Mount Moriah becomes...a place in Jacob's mind, uncannily overwhelming him, just as the sudden sunset becomes his personal syncope, a kind of blackout, which moves him to a new genre of prayer - arvit [the evening prayer] - the prayer in darkness. This is the place he unwittingly bypassed on his journey: "How could I have forgotten to pray?"...

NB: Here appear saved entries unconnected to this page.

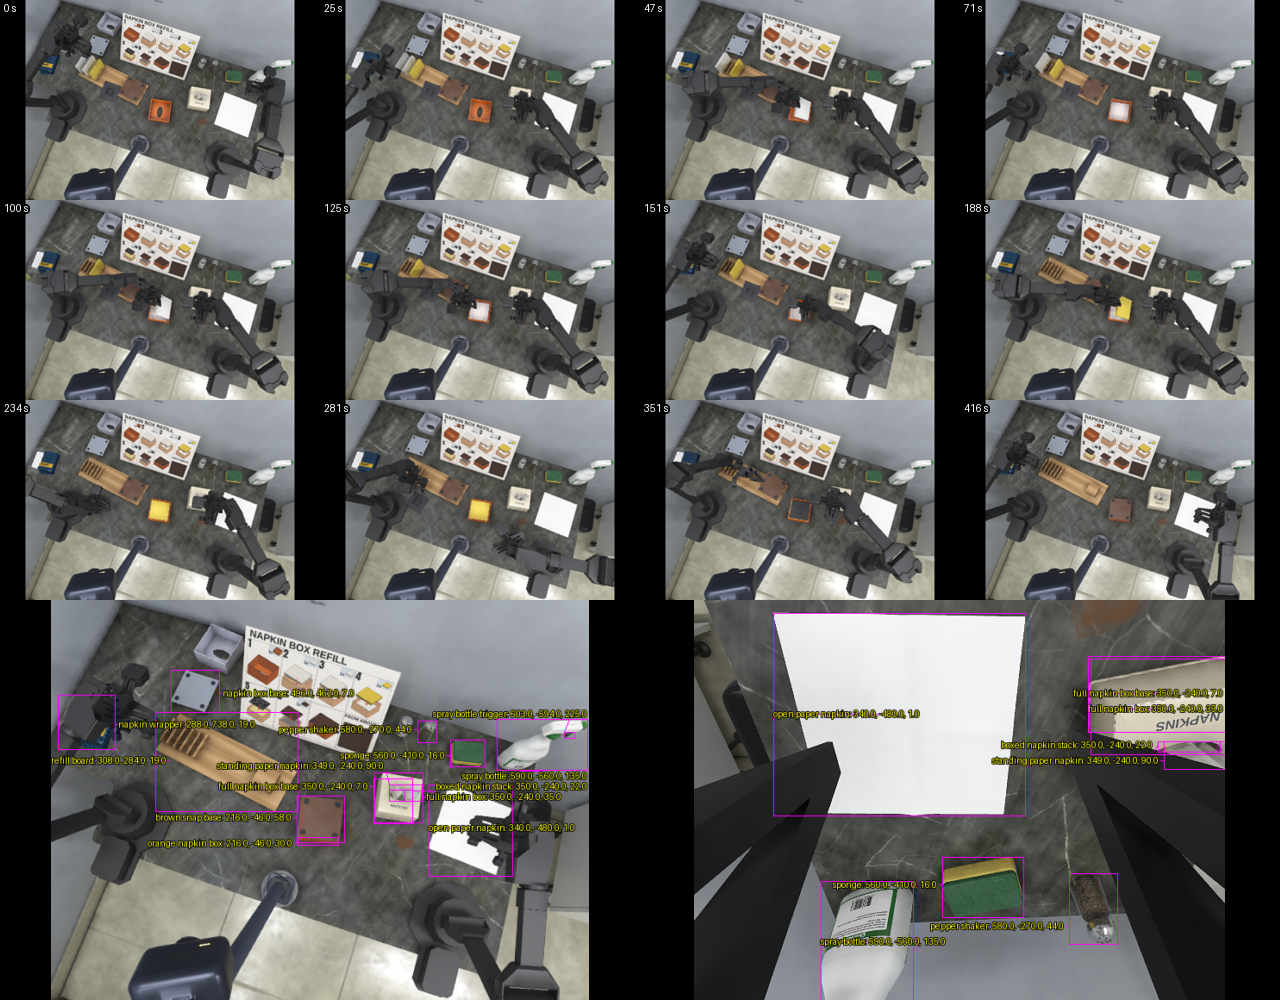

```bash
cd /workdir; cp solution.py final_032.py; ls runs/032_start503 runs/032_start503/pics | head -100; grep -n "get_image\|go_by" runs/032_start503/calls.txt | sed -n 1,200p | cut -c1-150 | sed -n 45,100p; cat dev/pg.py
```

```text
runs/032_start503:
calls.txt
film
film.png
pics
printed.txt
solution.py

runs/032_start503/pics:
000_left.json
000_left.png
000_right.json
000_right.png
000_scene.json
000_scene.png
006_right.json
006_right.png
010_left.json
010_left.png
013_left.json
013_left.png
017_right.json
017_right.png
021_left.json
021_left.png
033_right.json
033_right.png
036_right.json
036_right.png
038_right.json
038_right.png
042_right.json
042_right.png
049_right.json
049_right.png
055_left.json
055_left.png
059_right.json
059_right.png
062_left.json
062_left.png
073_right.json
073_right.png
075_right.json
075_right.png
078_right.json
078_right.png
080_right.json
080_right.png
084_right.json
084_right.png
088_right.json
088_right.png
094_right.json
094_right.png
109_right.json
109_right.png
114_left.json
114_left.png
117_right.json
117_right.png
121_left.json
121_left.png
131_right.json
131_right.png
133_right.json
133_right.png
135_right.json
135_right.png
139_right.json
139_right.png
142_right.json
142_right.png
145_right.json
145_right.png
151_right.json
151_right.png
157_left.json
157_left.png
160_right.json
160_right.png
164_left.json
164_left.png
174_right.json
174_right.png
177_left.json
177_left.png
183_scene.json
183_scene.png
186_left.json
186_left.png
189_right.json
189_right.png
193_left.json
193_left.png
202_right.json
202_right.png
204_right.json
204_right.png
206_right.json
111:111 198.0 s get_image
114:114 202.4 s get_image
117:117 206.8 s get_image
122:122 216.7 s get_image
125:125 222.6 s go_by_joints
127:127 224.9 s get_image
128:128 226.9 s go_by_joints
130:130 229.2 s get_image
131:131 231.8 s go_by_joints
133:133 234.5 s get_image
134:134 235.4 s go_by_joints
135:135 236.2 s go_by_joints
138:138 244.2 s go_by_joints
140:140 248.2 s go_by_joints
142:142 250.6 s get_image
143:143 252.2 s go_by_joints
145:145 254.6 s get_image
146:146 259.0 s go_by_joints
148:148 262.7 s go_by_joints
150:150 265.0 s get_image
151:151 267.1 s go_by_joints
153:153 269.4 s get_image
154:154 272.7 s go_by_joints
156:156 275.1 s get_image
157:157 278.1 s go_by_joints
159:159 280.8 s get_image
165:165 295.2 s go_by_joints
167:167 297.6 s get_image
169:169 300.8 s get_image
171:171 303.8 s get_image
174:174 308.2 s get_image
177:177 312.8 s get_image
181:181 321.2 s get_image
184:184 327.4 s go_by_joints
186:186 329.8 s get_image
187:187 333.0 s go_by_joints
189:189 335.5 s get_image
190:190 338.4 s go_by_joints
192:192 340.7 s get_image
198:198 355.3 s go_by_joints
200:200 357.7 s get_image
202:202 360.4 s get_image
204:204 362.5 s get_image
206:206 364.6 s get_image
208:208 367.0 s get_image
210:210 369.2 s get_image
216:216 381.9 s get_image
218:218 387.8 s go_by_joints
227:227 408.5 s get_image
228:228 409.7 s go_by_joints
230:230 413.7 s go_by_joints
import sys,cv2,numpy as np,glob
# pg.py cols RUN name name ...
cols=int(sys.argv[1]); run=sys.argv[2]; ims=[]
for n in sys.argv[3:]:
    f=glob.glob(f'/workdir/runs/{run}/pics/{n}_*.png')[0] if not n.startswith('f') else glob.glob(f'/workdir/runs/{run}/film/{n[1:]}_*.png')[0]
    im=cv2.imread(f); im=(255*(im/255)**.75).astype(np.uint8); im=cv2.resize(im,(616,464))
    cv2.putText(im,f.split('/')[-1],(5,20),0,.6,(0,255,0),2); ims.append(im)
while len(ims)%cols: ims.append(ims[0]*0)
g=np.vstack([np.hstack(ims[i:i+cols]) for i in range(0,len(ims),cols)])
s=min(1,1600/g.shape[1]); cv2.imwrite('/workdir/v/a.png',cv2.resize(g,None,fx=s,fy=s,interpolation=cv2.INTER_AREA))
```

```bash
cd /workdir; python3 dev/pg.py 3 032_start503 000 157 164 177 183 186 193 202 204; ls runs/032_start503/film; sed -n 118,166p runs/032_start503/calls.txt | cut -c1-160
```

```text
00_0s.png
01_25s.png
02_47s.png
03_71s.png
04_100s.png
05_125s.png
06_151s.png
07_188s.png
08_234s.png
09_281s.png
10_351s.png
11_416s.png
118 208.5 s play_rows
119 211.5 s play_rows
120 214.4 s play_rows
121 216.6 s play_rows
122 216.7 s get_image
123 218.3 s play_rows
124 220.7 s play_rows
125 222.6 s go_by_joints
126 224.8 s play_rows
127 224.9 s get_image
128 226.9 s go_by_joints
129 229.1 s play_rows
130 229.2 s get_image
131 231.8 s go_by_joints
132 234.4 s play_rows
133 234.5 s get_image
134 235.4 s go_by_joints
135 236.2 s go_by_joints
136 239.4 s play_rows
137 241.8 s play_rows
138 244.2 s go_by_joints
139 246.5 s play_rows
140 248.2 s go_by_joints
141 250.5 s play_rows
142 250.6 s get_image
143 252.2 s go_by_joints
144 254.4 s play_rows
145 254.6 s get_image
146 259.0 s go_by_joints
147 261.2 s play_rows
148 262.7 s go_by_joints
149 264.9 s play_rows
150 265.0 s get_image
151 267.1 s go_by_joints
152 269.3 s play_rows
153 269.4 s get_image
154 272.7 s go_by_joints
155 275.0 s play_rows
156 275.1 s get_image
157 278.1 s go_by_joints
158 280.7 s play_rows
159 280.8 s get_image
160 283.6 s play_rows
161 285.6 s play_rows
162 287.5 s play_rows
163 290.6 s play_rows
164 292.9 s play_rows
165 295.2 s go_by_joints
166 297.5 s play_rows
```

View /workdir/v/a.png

I suggest that, for Jacob, the Akedah is the unreachable place. His prayers cannot find inspiration in the thought of that terror. But, having unwittingly traveled past Mount Moriah, guilt assails him: "How could I have passed by the place where my fathers prayed, without praying there?" He sets himself to return, and finds himself abrasively hurtling against that place, that darkness. A new prayer is born: arvit, which represents an unimaginable possibility - that divine light can be revealed in the dark. The world of darkness, of sleep and dream, of loss of consciousness, vulnerability, passivity - all this is associated with the Akedah and his father's helplessness from which he has long recoiled.

Knowing that we need to be aware of the role our egos play

God Was In This Place & I, i Did Not Know by Rabbi Lawrence Kushner


The verse literally reads, "Surely God was in this place and I, i did not know." The sense is "...and me, I didn't know." But the "I" (in Hebrew, Anochi, אנוכי) seems to be redundant. Unless, of course, you assume, as Jews have done for millennia, that God does not waste words.

The simple "extra I" (which the school of Kotzk identifies as ego or conceit) leads Pinchas Horowitz...to an important insight. "It is only possible for a person to attain that high run of being able to say, 'Surely God is in this place,' when he or she has utterly eradicated all trace of ego from his or her personality, from his or her sense of self, and from his or her being. The phrase, 'I, i did not know,' must mean, 'my I - i did not know.'"

The beginning of true piety is not so easy," whispered the Kotzker. "You must subdue your ego and call yourself a liar. It could make you lonely and a little crazy. A crazy man about God. You understand me?"

"Yes, I think so. God was here all along, and the reason I didn't know it is because I was too busy paying attention to myself."

Religious life demands constant vigilance against the schemes of our egos (the little is) to supplant the Divine.